Of course, we can’t support small business exporters without help from our lending partners. SBA has a suite of lending programs that you can use to help your small business customers grow their business and expand into exporting. These loans are there to support that first big order from abroad, or provide working capital while a small business exporter completes a large contract. In 2009, SBA supported about 1,500 export loans to small business, totaling more than $580 million. These loans generated more than $1.6 billion in sales.

Any SBA lender can offer our export loans, and loan specialists in our district offices or at a U.S. Export Assistance Center (USEAC) can to walk you through the process for any of export loan products (also available online at http://sba.gov/aboutsba/sbaprograms/internationaltrade/index.html) , which include:

  • Export Working Capital Loans (EWCP) are short-term loans—12 months or less. These loans provide a line of credit for suppliers, inventory, or production of goods. We don’t want small businesses to lose out on an opportunity to export just because they don’t have working capital. As a result of the Small Business Jobs Act, the SBA guarantee on these loans remains 90 percent, and the size of EWCP loans will be increased to $5 million.

  • Export Express Loans help out small businesses that need capital fast to take advantage of a possible overseas sale. They can help cover marketing materials, translation, or travel costs for a trade mission. Any lender that participates in the SBA Express program automatically qualifies as an Export Express lender. With these loans, you can use your own forms, negotiate a fixed or variable interest rate, and get approved by SBA within 36 hours. The Small Business Jobs Act made this pilot program permanent, with increased loan sizes up $500,000, a 90 percent guarantee for loans up to $350,000, and a 75 percent guarantee for loans larger than $350,000. As we work to implement the law, these terms may change. Check with your district office or a USEAC SBA staff member for up-to-the-minute details.

  • International Trade Loans help businesses invest in real estate and working capital to support exporting over the long term. These loans can be used for expansion, renovation, and modernization of facilities, or in some cases refinancing existing loans. Usually, these loans are needed when a few big orders from abroad start to flow in, and the business needs to expand to a larger location or buy equipment to meet demand. International Trade Loans can be for up to $5 million. They currently carry a 90 percent guarantee, and maturity is usually 10-to-15 years for machinery or 25 years for real estate.

SBA’s suite of export loans offers a variety of ways to help you meet the needs of your small businesses customers. An Export Working Capital Loan helped Nidek Medical Products, Inc—manufacturers of medical nebulizers and oxygen concentrators for 25 years. The Birmingham, Ala.-based company currently has 40 employees. Recently, the company has focused largely on international sales, even establishing distribution warehouses in South America and Europe. But carrying the receivables for export sales had created a cash crunch and put the company’s finances in jeopardy.

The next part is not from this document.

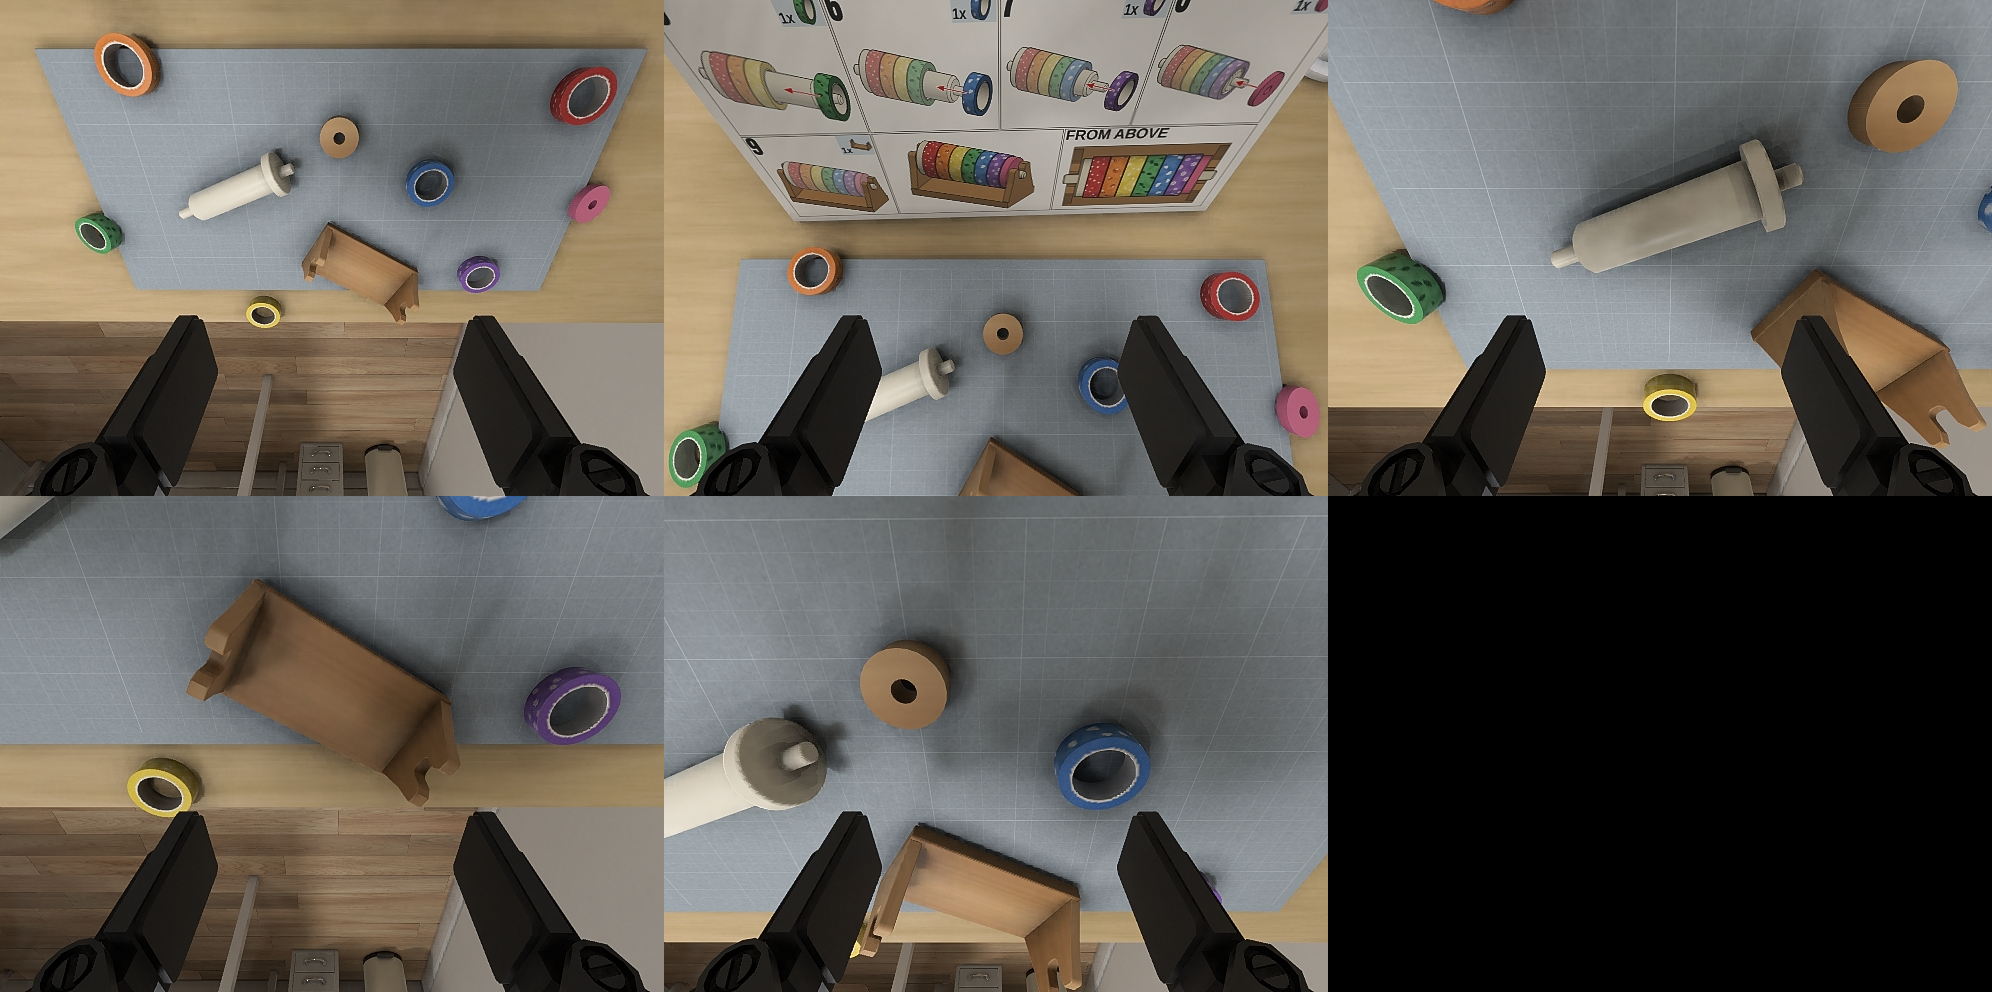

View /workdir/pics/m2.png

With assistance from SBA’s Alabama District Office, the company received a $1.3 million Export Working Capital Loan from Red Mountain Bank in Birmingham The loan solved their cash flow difficulties, brought them back to solvency, and saved 40 jobs.

This type of loan also helped Cascadia International Group, which imports and exports seafood for American, South Korean, Japanese and Chinese markets. When the Bellevue, Wash.-based company’s export volume to Japan increased in 2003, the company’s revenues more than doubled. In 2004, they began selling to China. The growth from sales to China meant Cascadia International Group needed more working capital. Working with Center Bank in Lynnwood, WA, they secured a $1.6 million revolving Line of Credit using SBA’s Export Working Capital Program. This loan will support $14 million in export sales over the next year.

I know that the goal of doubling U.S. exports over the next five years is achievable. Many of you are already partnering with us to help do that, and I hope even more of you will. In the meantime, when small business customers turn to you for help, ask them if they’ve considered exporting as a next step to grow their business.